D. Rayner O’Connor Lysaght, (Socialist Democracy, Dublin) argues that although the Jacobite Rising drew on social discontents it was incapable of resolving them postively.
Reading Dave Douglass’ passionate defence of the Jacobite Rising of ‘45, it became clear how much more relevant it is today than he seems to realise.
In the Middle East, hundreds of the oppressed and super-exploited are going out and blowing themselves up with their enemies. This is done in the name of a religious ideology of which the most definite social aspect is the affirmation of the subordinate status of one half of the human race. This allegiance does not make its advocates less oppressed or their imperial colonial enemies any less oppressive; yet the Islamists fight and die demanding more rather than less oppression. It is enlightening to read the finest political thinker produced by Edinburgh, James Connolly:-
In the first period of bondage the eyes of the subject class are always turned toward the past, and all its efforts in revolt are directed to the end of destroying the social system in order that it might march backward and re-establish the social order of ancient times – “the good old days”. That the goodness of those days was largely hypothetical seldom enters the imagination of men on whose limbs the fetters of oppression still sit awkwardly
Socialism Made Easy edition, p.41
So it was with the starving Highlanders of ‘45. So it is with the Arab volunteers of Hamas and Al Qaeda today. In both cases, the oppressed and exploited seek to liberate themselves using the nearest handy weapons. In both cases, the said weapons were/are not just blunted, but rotting.
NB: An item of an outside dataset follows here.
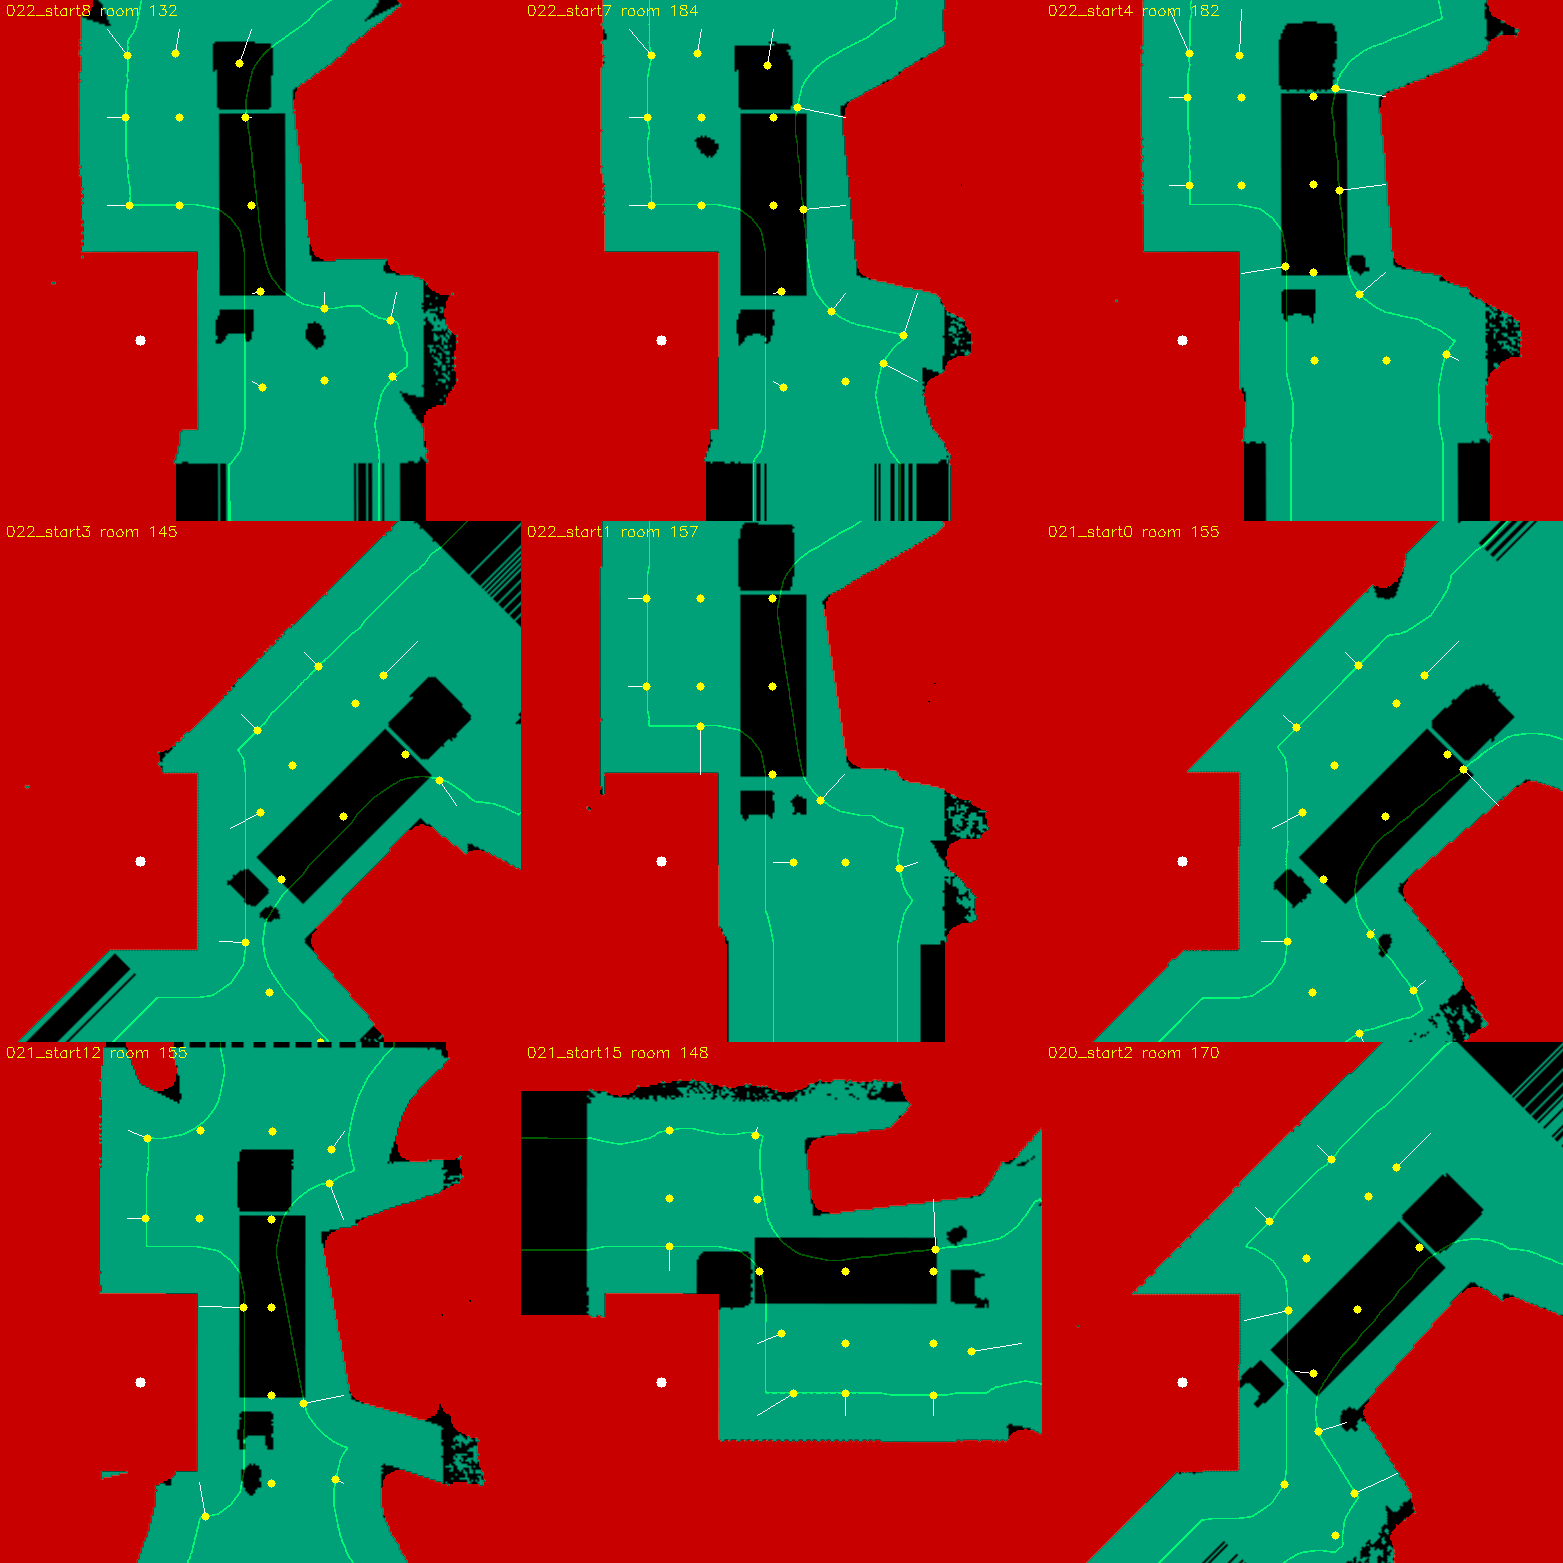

Dave Douglass shows conclusive evidence why Highland clansmen and Northern English workers should commit themselves to the Young Chevalier. Where he fails is in showing that the said Chevalier and his associates had any perspective for liberating their plebian followers. In his later years, the not-so-bonny prince would weep drunkenly about the sufferings of his Highland followers, but he did little for them when it was possible to do anything, save of course leading them to defeat and decimation. Any consideration of his cause must include the fact that he betrayed his followers at the most basic level – by leading them without any political strategy, or any supply train worthy of the name before deserting them in the hour of defeat.
It seems probable that, had Charlie been luckier, he would have betrayed them at a higher level; that any strategy he had was based on an assumption that he could do a deal with enough sections of the current British ruling classes to facilitate his restoring something like the political status quo ante 1688.
As Dave Douglass admits, Nobody bothered to sign
on the pitmen, keelmen and sailors of Tyneside and Northumbria.
The Bonnie Prince and his clique were not interested. They sought their support amongst those with a stake in two countries. Douglass exposes this inadvertently, when he links the Northern English plebians to the Earls of Derwentwater. These cousins of the Stuarts hewed no coal and drew no water (even from the Derwent).
In fact the only thing that can be said for the Jacobite leaders is that they did not pretend to offer any social reforms. Their followers duped themselves, partially at least. Half a century previously, in the Williamite Wars, Ireland’s ‘Patriot’ Parliament had used its position of strength vis-a-vis James VII to act to remove the seventeenth century land settlements. In ‘45 no such parliament was even mooted. Charlie denounced the ‘pretended union’ of Scotland and England, but he did nothing to give his denunciation the only reality it could have: an independent Scottish parliament. (He never got far enough for a reconstituted English assembly to be imaginable.)
Perhaps he learnt much from his grandfather’s vicissitudes, or perhaps he recognised the balance of forces recorded in John Prebble’s statement that more Scots mobilised against him than for him. The only serious advance from a Stuart victory would have been toleration for Catholics. This was an obvious Stuart interest, and it would have been achieved probably by a deal with the English Anglican establishment, with the English dissenters being excluded.
Dave Douglass is correct, however, when he rubbishes the suggestion that capitalism in Britain would have been uninvented
. The financial industrial economy would have continued, but in a more autocratic, unconstitutional environment. Internationally, some of the ideological underpinning of the French Revolution would have been discredited since the 1688 Glorious Revolution would have been seen as a failure. The Bastille might have had to wait longer for its storming. On the other hand, the Stuarts would have given the American colonists more cause for their insurrection. Indeed it is likely that a second restoration would have ended in a far more complete bourgeois seizure of state power than the 1688 compromise. These last two possibilities would have been positive results of a successful Jacobite rising; but they would have been reactions to it rather than direct achievements.
Undoubtedly, the ‘45 insurrection drew on valid social discontents. Equally certain is that its leaders were incapable of benefiting or resolving them. Those commoners who joined it were duped, albeit all too willingly. Of itself suffering is no substitute for programme.